I feel like I'm not even going to college at all. I'm just advancing another year in school. Nothing else has really changed, I just gained an hour commute in the process.

I hate it.

I loathe it.

And I barely sleep any more because of it.

I love San Francisco to the very depth of my soul. The city itself has appealed to me since I was too young to remember anything more than the sounds and smells. I love the way to bridges light up at night, I love the ocean and the fog, I love the gum on the sidewalks, I love the skateboarders and bladers near the piers, I love the secret hidden places of Golden Gate Parl, I love the heart-thumping life of the city— but I want to be there.

For now I'm stuck, still just a trapped little caged bird, while everyone else gets to grow up and be free. And it hurts so much. Looking at my tattoo makes my feel guilty and ashamed of my choices and actions. The choice to stay, the act of not fighting. The things I've seen, the things I've done, I know I've matured years beyond many of the people I see waving their scholarship letters around declaring their intent to enroll, but I'll still be here when they are gone.

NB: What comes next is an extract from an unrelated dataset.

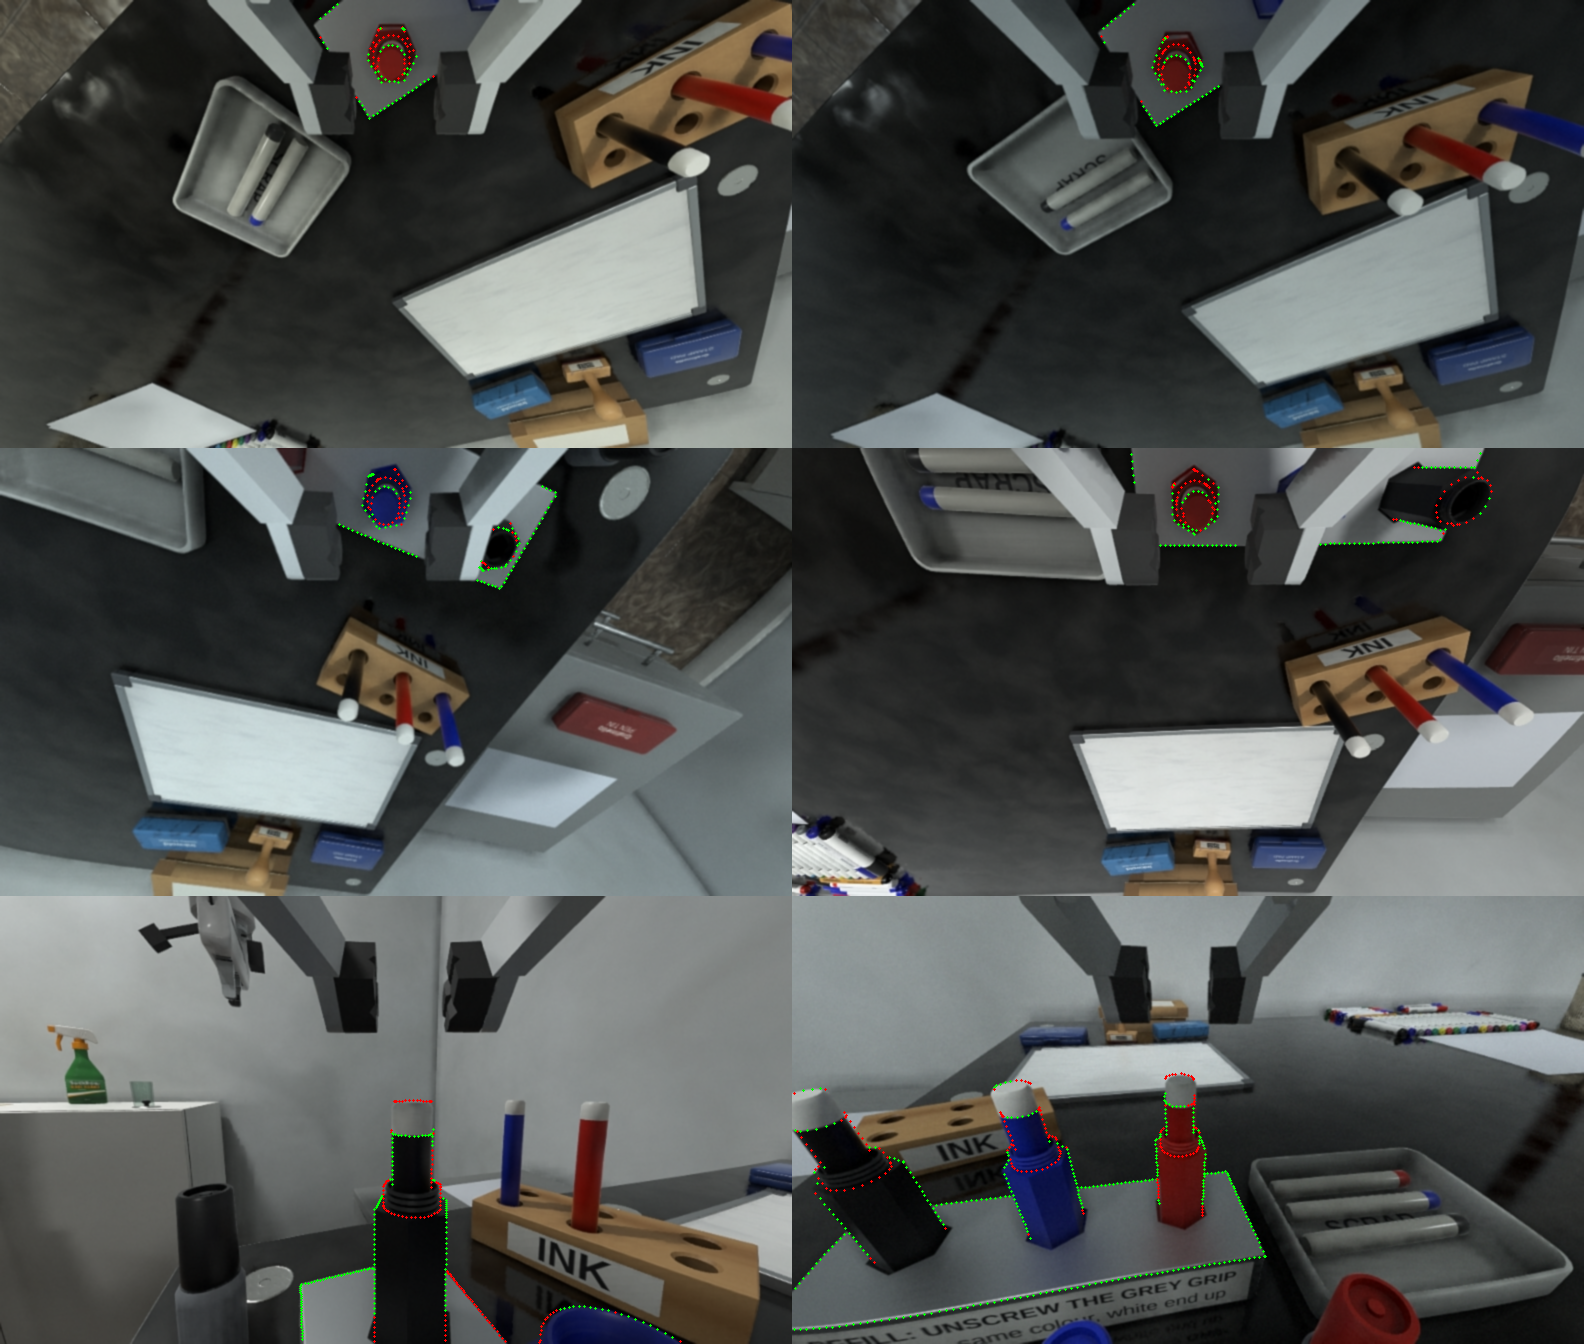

It hurts. I don't sleep anymore. My thoughts aren't safe.

I know I'm doing the smart thing. The mature thing. But I wish I was brave enough to throw caution to the wind and fall on my ass anyway. I'm going to get my degree though. That's what matters right? Sure, I've been counting down the very hours until I can escape this hell hole to the promised 'college life' since I was twelve years old, but I'm tough, I can survive the next year or two.

Who needs sleep anyway? And I've lived long enough in pain to know it only hurts as much as you let it. So I'll just steel myself back up and do what I'm good at— persevering.

self-imposed limitations

Blah.

So, it occurred to me today how often I am cowed by my parents decisions and expectations. For some reason that really bothered me. Here is the context: Chau wanted to hang out today and instead of reacting enthusiastically and promising to run things by my parental units, I automatically began doubting a positive reaction from the folks and made excuses.

"Sorry, I've been out a lot recently."
"Really, where?"
"Just, out. Like, with Brian and Jessi, and then I spent the evening at Em's, and went to Goodwill during finals."

Even I can recognize those excuses as ridiculously lame. But beyond that, it really bothers me when my friends don't even bother asking their parents if they can go somewhere or do something simply because they assume the answer will be no. Especially when I force them to ask and the answer ends up being yes. So, why do I consistently look towards excuses instead of facing my parents. What's the worst they can do to me, say no?

That may just be it though. They say no so often after I've been out "a lot"– for whatever reason– that it's become a reflex to automatically say no to anyone who asks me to hang out instead to bothering to ask my mum. The typical reactions is somewhere between "I'm not taking you all over the place" and "You should stay home and help out around here." But the point is, they're not always negative answers.

Oy vey.

I really need to get a car. Or fix my bike.